S570, processing steps S530 to S560 are carried out on all points in the reference point cloud;
and S580, obtaining deformation areas and deformation quantities of the two point cloud data.
S600, providing an accuracy report: and according to the comparison result, taking the single-point laser point cloud data as standard data, and issuing a precision report after comparing the vehicle-mounted laser point cloud data with the single-point laser point cloud data.
According to the invention, the automatic precision detection technology of the single-point laser point cloud data and the vehicle-mounted laser radar data is established through the embodiment, and the precision difference between the two massive characteristic point clouds is obtained through the automatic denoising, classification, repairing, characteristic extraction and normal vector comparison of the single-point laser point cloud data and the vehicle-mounted laser radar point cloud data obtained by the field, so that the precision and the accuracy of the vehicle-mounted laser radar point cloud data are effectively ensured.

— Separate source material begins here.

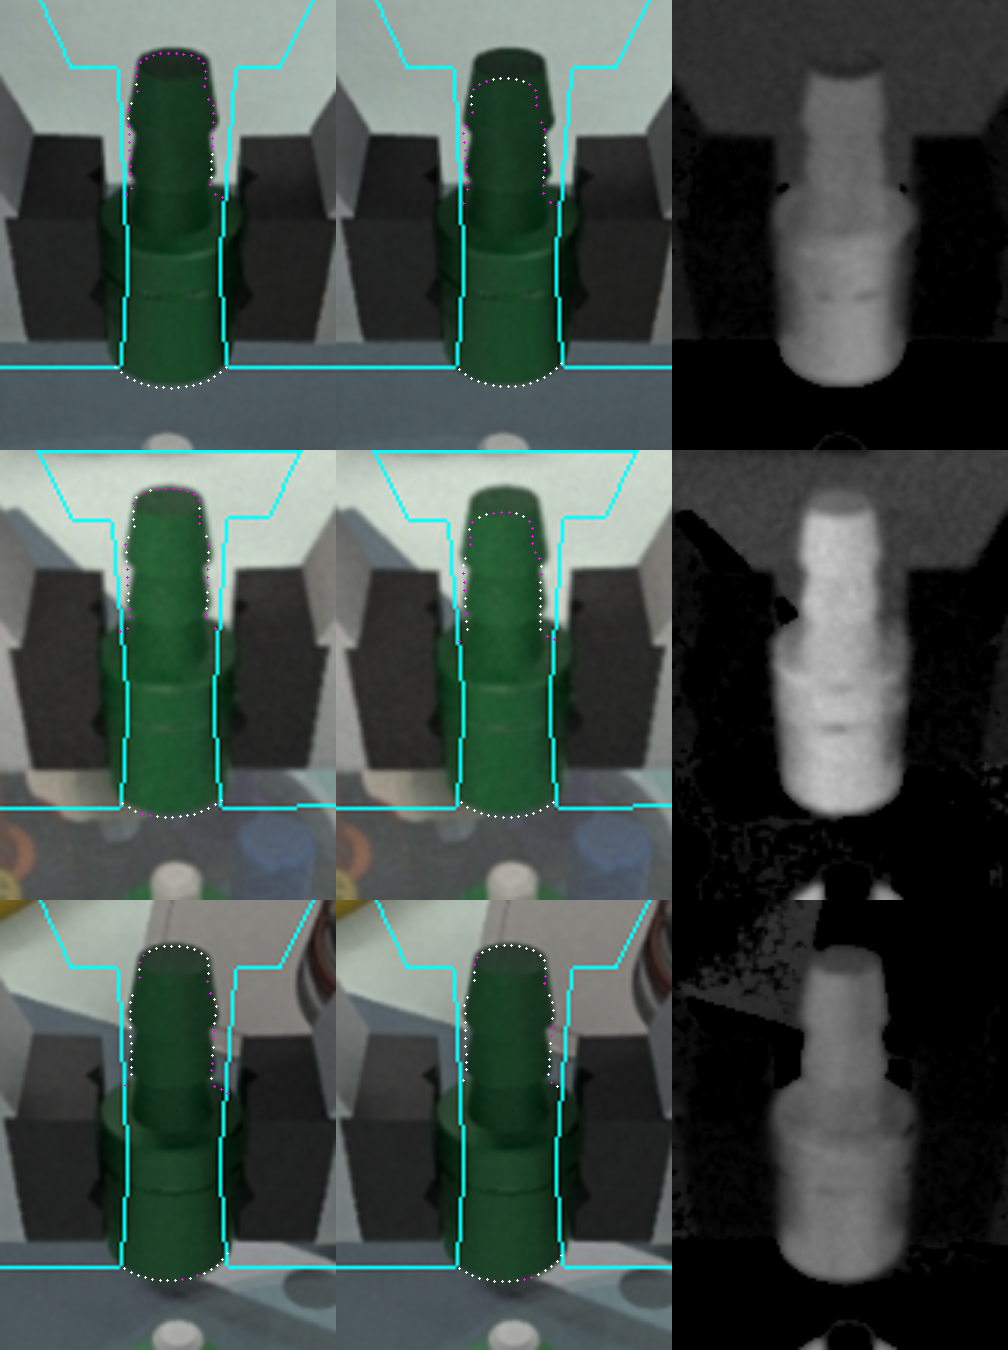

According to the embodiment of the invention, the precision detection efficiency and convenience of the data of the vehicle-mounted laser radar are improved, the data of a 100-kilometer urban area are taken as an example, about 400 calibration points are required to be obtained by manual dotting, the field time is about 52 hours, the field time is 16 hours, the total time is 68 hours, and the limit that the road surface characteristic points cannot be obtained, and the weather and traffic conditions exist. Through the matching check of the single-point laser point cloud data and the vehicle-mounted laser radar data, the field time is 6 hours, the field time is 0.5 hour, the total time is 6.5 hours, and the method is not limited by weather and traffic conditions.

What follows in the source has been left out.